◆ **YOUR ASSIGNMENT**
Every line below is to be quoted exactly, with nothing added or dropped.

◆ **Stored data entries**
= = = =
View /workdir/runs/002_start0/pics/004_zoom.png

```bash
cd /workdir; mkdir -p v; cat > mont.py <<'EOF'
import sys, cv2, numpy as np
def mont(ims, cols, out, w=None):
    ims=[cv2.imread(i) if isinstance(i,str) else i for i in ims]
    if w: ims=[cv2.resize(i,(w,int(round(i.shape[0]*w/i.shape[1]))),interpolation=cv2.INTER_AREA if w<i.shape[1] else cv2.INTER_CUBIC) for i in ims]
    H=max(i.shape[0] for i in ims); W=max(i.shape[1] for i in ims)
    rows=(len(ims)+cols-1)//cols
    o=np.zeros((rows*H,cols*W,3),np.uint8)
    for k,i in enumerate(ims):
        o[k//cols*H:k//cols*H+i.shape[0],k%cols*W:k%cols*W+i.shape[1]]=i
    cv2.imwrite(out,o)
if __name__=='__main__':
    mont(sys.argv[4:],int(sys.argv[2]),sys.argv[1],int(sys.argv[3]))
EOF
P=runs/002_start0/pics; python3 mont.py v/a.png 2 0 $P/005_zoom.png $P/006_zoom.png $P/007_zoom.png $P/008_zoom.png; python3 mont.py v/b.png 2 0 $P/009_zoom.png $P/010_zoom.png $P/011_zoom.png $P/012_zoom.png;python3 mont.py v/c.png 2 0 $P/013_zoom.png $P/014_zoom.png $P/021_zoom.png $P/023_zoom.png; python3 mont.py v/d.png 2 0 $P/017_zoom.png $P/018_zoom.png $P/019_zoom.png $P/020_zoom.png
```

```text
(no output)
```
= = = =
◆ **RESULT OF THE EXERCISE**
View /workdir/runs/002_start0/pics/004_zoom.png

```bash
cd /workdir; mkdir -p v; cat > mont.py <<'EOF'
import sys, cv2, numpy as np
def mont(ims, cols, out, w=None):
    ims=[cv2.imread(i) if isinstance(i,str) else i for i in ims]
    if w: ims=[cv2.resize(i,(w,int(round(i.shape[0]*w/i.shape[1]))),interpolation=cv2.INTER_AREA if w<i.shape[1] else cv2.INTER_CUBIC) for i in ims]
    H=max(i.shape[0] for i in ims); W=max(i.shape[1] for i in ims)
    rows=(len(ims)+cols-1)//cols
    o=np.zeros((rows*H,cols*W,3),np.uint8)
    for k,i in enumerate(ims):
        o[k//cols*H:k//cols*H+i.shape[0],k%cols*W:k%cols*W+i.shape[1]]=i
    cv2.imwrite(out,o)
if __name__=='__main__':
    mont(sys.argv[4:],int(sys.argv[2]),sys.argv[1],int(sys.argv[3]))
EOF
P=runs/002_start0/pics; python3 mont.py v/a.png 2 0 $P/005_zoom.png $P/006_zoom.png $P/007_zoom.png $P/008_zoom.png; python3 mont.py v/b.png 2 0 $P/009_zoom.png $P/010_zoom.png $P/011_zoom.png $P/012_zoom.png;python3 mont.py v/c.png 2 0 $P/013_zoom.png $P/014_zoom.png $P/021_zoom.png $P/023_zoom.png; python3 mont.py v/d.png 2 0 $P/017_zoom.png $P/018_zoom.png $P/019_zoom.png $P/020_zoom.png
```

```text
(no output)
```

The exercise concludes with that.